- Born: November 3, 1965 (age 60) Miami, Florida, U.S.
- Education: University of Colorado, Boulder (BA)
- Occupation: Businessman
- Spouse: Trina Pascal ​(m. 1995)​
- Children: 2
- Mother: Mary Ann Pascal (step-mother)
- Relatives: Steve Wynn (uncle) Elaine Wynn (aunt)

= Andrew Pascal =

American businessman

Andrew Scott Pascal (born November 3, 1965) is an American businessman. He is the founder, CEO, and chairman of Playstudios, a consumer gaming company focused on the free-to-play social and mobile games. He was previously the president and chief operating officer of Wynn Las Vegas, president and CEO of WagerWorks, and its predecessor Silicon Gaming.

== Early life ==
Andrew Pascal was born on November 3, 1965, in Miami to Michael and Susan Pascal. He earned a Bachelor of Arts in economics from the University of Colorado, Boulder. He is the nephew of casino developers Steve and Elaine Wynn.

== Career ==

=== Golden Nugget Las Vegas ===
Pascal started his career in the 1980s as a manager of slot machines at the Golden Nugget Las Vegas, then owned by his aunt and uncle, Steve and Elaine Wynn.

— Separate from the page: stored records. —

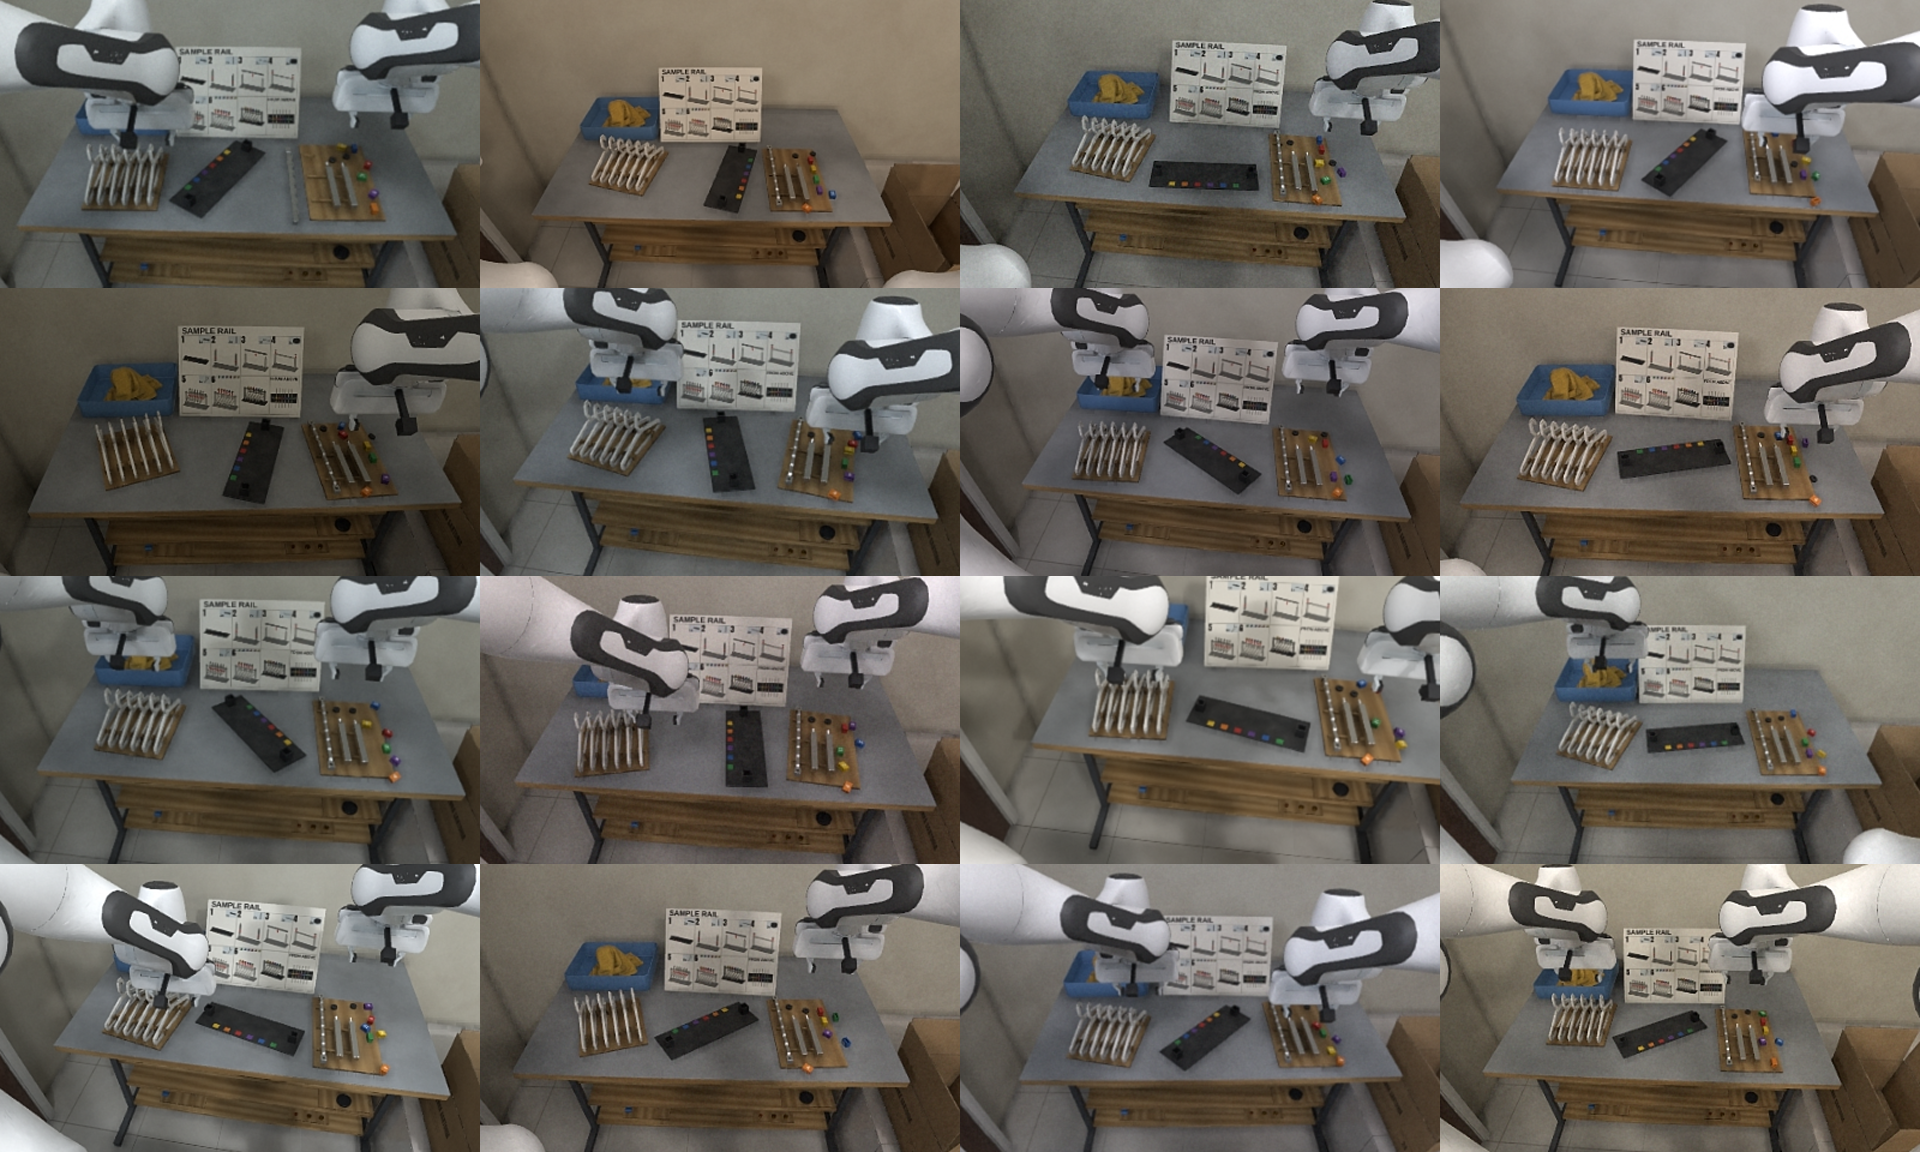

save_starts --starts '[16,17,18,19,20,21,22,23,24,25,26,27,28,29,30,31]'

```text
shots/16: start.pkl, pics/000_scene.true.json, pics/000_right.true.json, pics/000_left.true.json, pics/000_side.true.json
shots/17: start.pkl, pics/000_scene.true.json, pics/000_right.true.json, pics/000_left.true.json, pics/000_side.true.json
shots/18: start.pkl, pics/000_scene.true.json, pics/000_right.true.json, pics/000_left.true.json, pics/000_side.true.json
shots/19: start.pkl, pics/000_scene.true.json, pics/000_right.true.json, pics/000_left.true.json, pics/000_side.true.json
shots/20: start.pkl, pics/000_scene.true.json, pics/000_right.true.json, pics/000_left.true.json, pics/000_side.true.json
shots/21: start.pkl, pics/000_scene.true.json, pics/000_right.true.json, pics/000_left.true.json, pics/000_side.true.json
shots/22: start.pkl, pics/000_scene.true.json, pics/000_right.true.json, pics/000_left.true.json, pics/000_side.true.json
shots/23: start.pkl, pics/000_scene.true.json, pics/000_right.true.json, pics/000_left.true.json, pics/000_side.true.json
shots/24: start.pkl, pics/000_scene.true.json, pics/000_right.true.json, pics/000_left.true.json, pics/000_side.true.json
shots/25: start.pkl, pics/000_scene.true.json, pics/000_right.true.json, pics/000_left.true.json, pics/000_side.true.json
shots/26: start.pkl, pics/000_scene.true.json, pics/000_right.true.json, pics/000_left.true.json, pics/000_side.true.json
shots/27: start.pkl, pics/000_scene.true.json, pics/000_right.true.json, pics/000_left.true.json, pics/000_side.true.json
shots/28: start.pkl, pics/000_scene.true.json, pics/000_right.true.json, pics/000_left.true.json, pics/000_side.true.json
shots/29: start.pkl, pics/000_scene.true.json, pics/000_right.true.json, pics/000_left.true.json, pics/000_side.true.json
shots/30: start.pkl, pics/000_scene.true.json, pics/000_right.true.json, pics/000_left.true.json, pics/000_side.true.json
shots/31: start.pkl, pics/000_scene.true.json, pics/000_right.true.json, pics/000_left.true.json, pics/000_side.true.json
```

=== Silicon Gaming and WagerWorks ===
After moving to San Francisco, Pascal became the chief executive officer of Silicon Gaming, focusing on innovative slot machine technology. He later established WagerWorks in 2001, providing online gaming solutions. Both companies were eventually acquired by International Game Technology (IGT).

=== Wynn Resorts ===
Pascal joined Wynn Resorts in 2003 as Senior Vice President of Product Marketing and Development. He was later promoted to President and Chief Operating Officer of Wynn Las Vegas in 2005, overseeing the development and opening of Encore Las Vegas in 2008. Pascal resigned from the company in late 2010.

=== Playstudios ===
In 2011, Pascal co-founded Playstudios, a company specializing in free-to-play social and mobile casino games. As chairman and CEO, he led the development of the company's first game, myVEGAS Slots, launched on Facebook in 2012. The company has received investments from MGM Resorts International and Activision Blizzard. In February 2021, it was announced that PLAYSTUDIOS would go public via SPAC (Special-Purpose Acquisition Company) and listed on the Nasdaq under the ticker symbol MYPS. The transaction valued the company at $1.1 billion. In November 2021, the company acquired the license to Tetris mobile.

=== Alon Las Vegas ===
In 2014, Pascal partnered with Australian billionaire James Packer's Crown Resorts to develop Alon Las Vegas, a proposed $2.4 billion resort on the Las Vegas Strip. In August 2014, Crown Resorts majority-owned subsidiary Alon Las Vegas LLC acquired 34.6 acres on the northern end of the Las Vegas Strip for $280 million, where the New Frontier Hotel and Casino once stood, with the hopes of opening in late 2018. However, the project was discontinued in 2016 after Crown Resorts withdrew its investment, reportedly due to having trouble raising investment money for development, and sold the 34.6 acre property to Wynn Resorts in January 2018.

=== Bear's Best Las Vegas ===
In 2024, Pascal, along with partner Mike Mixer, acquired Bear's Best Las Vegas golf course in Summerlin for $30.5 million through their company, Mulligan Holdings LLC. The duo plans to invest $300 million to transform the course into a private club with 15 villas, aiming to reopen in October 2026.

== Personal life ==

In 1995 he married Pascal Trina in San Francisco. They have two children.

In 2004, Pascal's family moved to Las Vegas for his position at Wynn Resorts. Las Vegas remains his primary residence, where he has been involved in the hospitality and gambling industries.